Resources in Wisconsin and Nationwide for Interventionist & Treatment
There are intervention and treatment resources in Wisconsin. These resources may not always best fit your family, loved one, and addiction or mental health treatment needs. The two most significant predictors of outcomes are the environment and the client/counselor relationship. The one or two local interventionists you find in Wisconsin may not be the right fit for you. Even with our presence in Wisconsin, we do not always send our Wisconsin addiction and mental health intervention professionals. We have multiple resources in Wisconsin and across the country, so when we have completed our assessment, we can pair your family and your loved one up with who may be the best person to fulfill the client/counselor relationship. A local interventionist cannot do that, and you’re rolling the dice on everything lining up if you go with a local solitary interventionist with no ongoing family support staff.
Regarding addiction and mental health treatment resources, most people in Wisconsin know that your resources for long-term effective treatment are few and far between. Even with the few resources available locally, they may not be the best fit for your loved ones’ condition.
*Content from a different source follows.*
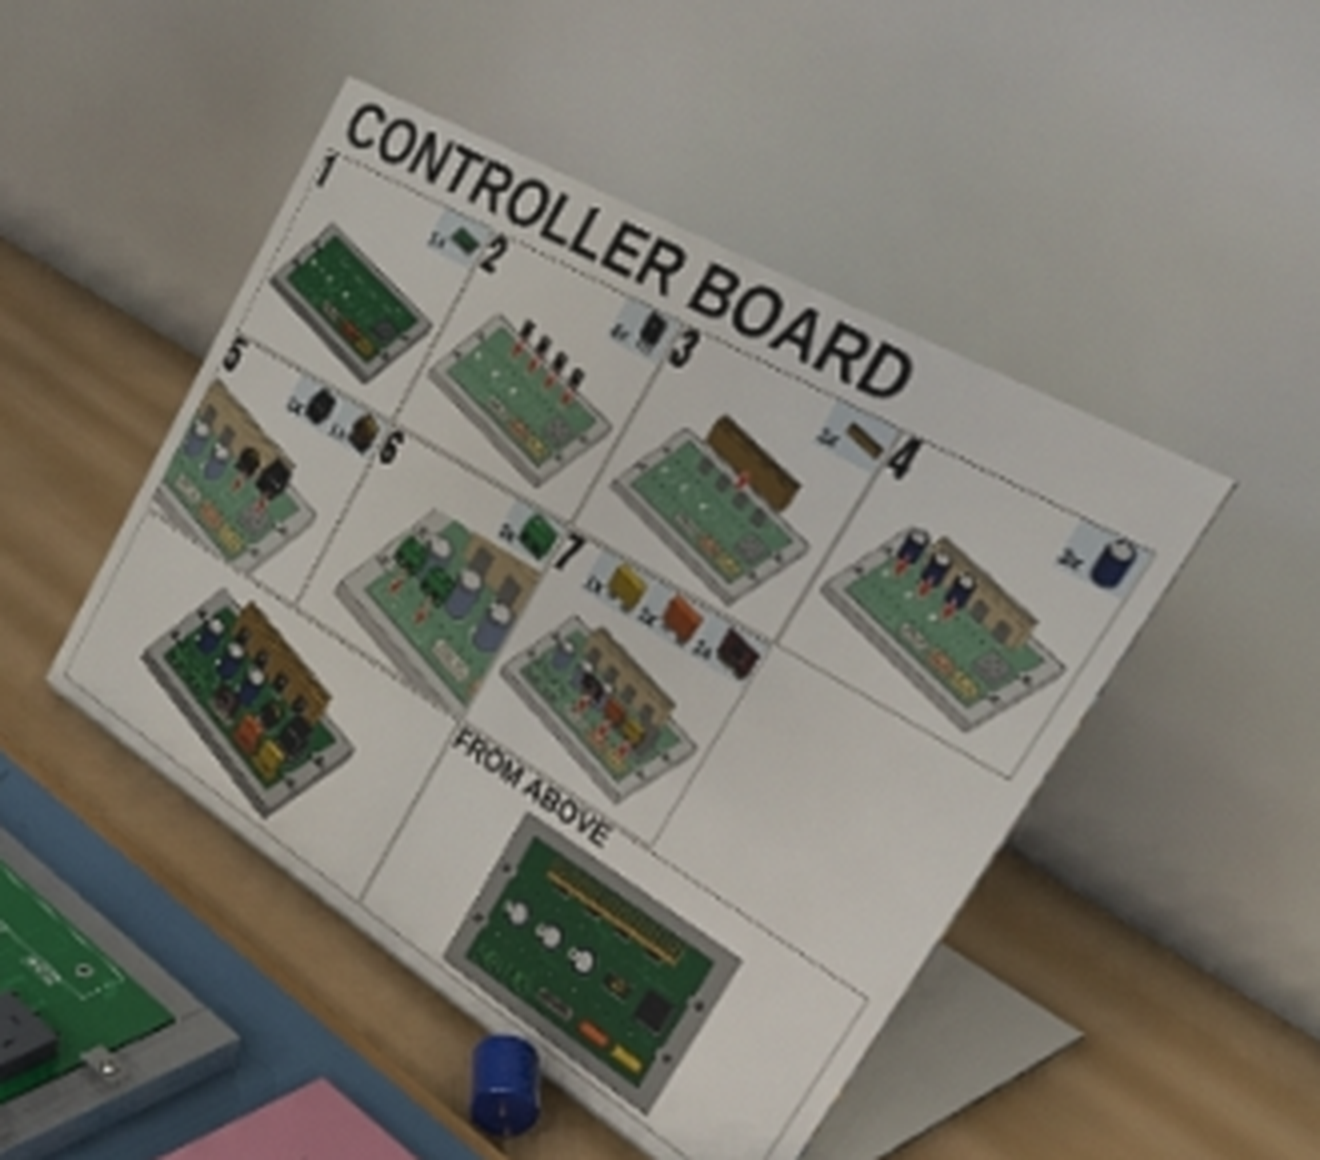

With our team and assessment process, we can offer you an option or options that may be better suited for you, your loved one, and the problems that need to be addressed. Through our intervention services assessment, we will work with your family to ensure we have looked at all the available resources, whether in Wisconsin or elsewhere, to increase the probability of a successful recovery for you, your family, and your loved one.
“The most formidable challenge we professionals face is families not accepting our suggested solutions. Rather, they only hear us challenging theirs. Interventions are as much about families letting go of old ideas as they are about being open to new ones. Before a family can do something about the problem, they must stop allowing the problem to persist. These same thoughts and principles apply to your loved one in need of help.”